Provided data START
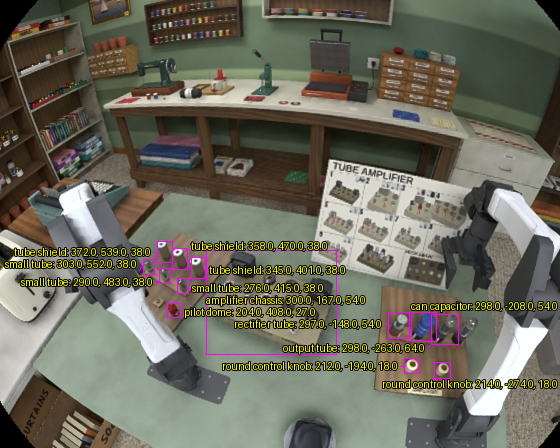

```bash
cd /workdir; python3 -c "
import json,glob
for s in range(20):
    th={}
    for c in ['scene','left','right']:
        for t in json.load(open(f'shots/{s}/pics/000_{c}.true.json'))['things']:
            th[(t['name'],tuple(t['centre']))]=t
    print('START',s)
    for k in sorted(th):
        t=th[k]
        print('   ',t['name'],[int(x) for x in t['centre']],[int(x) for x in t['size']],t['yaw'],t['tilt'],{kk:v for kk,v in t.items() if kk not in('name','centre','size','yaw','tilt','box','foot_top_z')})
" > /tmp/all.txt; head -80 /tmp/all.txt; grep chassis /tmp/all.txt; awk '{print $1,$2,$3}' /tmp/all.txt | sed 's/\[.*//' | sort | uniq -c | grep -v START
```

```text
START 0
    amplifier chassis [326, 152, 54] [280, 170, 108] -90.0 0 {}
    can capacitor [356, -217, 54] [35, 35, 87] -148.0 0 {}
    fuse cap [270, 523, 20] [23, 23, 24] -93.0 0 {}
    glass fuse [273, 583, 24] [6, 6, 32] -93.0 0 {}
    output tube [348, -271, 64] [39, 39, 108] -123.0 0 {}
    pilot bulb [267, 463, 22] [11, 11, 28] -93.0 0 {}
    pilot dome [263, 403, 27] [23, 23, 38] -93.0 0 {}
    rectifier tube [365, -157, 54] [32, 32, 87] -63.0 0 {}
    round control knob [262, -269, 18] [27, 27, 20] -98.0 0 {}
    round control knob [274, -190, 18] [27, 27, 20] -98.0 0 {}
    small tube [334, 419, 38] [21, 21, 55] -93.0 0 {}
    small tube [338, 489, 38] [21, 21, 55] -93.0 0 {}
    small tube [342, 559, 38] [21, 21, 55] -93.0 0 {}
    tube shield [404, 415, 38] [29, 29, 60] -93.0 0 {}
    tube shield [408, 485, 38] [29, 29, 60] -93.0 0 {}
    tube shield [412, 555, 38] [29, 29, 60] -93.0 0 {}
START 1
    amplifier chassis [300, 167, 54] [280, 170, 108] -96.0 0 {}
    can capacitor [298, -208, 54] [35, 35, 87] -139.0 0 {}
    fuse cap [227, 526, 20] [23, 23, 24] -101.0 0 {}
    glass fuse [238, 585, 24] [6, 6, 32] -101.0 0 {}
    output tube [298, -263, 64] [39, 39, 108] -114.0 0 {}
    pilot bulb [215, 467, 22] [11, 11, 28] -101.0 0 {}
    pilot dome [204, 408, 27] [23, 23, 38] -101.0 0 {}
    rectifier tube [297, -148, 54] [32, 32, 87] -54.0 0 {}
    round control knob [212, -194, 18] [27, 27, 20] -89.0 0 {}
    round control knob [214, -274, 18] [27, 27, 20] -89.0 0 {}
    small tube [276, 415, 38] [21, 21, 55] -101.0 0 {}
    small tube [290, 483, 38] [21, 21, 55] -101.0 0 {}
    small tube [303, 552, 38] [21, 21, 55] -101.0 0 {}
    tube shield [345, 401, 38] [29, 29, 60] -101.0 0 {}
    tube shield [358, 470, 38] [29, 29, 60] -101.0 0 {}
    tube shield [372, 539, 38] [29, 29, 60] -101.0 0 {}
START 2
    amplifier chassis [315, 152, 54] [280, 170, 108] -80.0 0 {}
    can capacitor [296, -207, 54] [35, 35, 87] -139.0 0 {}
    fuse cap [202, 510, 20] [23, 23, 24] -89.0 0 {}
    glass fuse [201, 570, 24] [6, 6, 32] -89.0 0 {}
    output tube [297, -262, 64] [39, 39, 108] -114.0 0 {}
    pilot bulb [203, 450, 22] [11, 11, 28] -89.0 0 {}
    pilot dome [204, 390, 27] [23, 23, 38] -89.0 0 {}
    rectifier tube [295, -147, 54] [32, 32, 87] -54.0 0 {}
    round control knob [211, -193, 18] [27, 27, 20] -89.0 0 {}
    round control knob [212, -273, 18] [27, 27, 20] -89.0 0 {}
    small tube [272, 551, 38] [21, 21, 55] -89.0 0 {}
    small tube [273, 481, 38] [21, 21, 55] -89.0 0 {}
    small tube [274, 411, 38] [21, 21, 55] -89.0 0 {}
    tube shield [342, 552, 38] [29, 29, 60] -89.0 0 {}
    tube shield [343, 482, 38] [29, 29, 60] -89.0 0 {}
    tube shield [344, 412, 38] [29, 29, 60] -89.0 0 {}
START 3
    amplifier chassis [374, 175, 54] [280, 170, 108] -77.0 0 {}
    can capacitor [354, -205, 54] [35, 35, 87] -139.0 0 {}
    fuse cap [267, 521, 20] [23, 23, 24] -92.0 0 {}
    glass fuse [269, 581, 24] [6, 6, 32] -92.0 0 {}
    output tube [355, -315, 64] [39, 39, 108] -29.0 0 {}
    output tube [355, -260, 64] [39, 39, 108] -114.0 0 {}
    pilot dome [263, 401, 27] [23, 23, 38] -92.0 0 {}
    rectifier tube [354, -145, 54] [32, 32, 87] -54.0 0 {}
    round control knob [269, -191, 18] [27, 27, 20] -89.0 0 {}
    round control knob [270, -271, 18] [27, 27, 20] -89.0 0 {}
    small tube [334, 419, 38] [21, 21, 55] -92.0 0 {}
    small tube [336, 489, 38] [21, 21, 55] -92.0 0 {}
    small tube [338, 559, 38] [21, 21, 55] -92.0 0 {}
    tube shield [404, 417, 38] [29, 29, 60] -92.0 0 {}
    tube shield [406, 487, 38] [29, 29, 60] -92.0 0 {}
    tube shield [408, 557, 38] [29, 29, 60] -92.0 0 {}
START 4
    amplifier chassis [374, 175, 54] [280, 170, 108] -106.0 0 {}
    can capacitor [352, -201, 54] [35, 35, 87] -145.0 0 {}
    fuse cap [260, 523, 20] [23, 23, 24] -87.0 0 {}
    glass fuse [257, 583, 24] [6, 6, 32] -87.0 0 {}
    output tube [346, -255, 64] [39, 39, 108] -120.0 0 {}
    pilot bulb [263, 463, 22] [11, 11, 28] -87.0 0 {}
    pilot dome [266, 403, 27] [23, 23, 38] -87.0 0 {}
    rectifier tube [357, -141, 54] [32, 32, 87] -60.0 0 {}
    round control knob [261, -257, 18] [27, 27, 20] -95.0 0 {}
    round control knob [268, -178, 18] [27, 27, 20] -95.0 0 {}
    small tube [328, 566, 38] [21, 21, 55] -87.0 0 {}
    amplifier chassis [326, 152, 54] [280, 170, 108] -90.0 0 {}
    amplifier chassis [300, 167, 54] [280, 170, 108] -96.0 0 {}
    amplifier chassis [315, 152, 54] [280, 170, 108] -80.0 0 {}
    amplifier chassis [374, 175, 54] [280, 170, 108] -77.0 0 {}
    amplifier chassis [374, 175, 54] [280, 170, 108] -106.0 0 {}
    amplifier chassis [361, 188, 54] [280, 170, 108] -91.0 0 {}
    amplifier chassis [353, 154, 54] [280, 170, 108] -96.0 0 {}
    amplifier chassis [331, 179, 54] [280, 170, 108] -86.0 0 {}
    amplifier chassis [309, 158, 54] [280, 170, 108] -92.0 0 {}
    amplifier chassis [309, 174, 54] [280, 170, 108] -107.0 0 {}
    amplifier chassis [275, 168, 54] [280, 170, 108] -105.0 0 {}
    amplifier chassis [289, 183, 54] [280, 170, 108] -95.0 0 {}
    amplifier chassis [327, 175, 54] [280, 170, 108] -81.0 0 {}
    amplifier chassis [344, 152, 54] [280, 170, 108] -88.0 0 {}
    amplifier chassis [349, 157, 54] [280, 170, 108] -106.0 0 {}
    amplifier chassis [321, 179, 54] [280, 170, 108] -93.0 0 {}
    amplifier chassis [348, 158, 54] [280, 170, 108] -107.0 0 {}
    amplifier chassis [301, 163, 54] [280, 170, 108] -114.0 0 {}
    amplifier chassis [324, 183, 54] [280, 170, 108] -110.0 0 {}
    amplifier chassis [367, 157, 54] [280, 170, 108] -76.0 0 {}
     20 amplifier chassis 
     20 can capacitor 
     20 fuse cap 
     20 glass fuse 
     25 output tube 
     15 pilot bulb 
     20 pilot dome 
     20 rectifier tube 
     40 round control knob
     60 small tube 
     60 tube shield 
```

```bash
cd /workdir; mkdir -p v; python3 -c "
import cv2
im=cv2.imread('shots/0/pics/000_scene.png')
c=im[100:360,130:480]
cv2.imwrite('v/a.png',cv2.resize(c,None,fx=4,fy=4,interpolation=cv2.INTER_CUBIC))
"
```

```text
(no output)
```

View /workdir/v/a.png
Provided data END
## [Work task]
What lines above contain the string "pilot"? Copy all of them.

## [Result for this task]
    pilot bulb [267, 463, 22] [11, 11, 28] -93.0 0 {}
    pilot dome [263, 403, 27] [23, 23, 38] -93.0 0 {}
    pilot bulb [215, 467, 22] [11, 11, 28] -101.0 0 {}
    pilot dome [204, 408, 27] [23, 23, 38] -101.0 0 {}
    pilot bulb [203, 450, 22] [11, 11, 28] -89.0 0 {}
    pilot dome [204, 390, 27] [23, 23, 38] -89.0 0 {}
    pilot dome [263, 401, 27] [23, 23, 38] -92.0 0 {}
    pilot bulb [263, 463, 22] [11, 11, 28] -87.0 0 {}
    pilot dome [266, 403, 27] [23, 23, 38] -87.0 0 {}
     15 pilot bulb 
     20 pilot dome 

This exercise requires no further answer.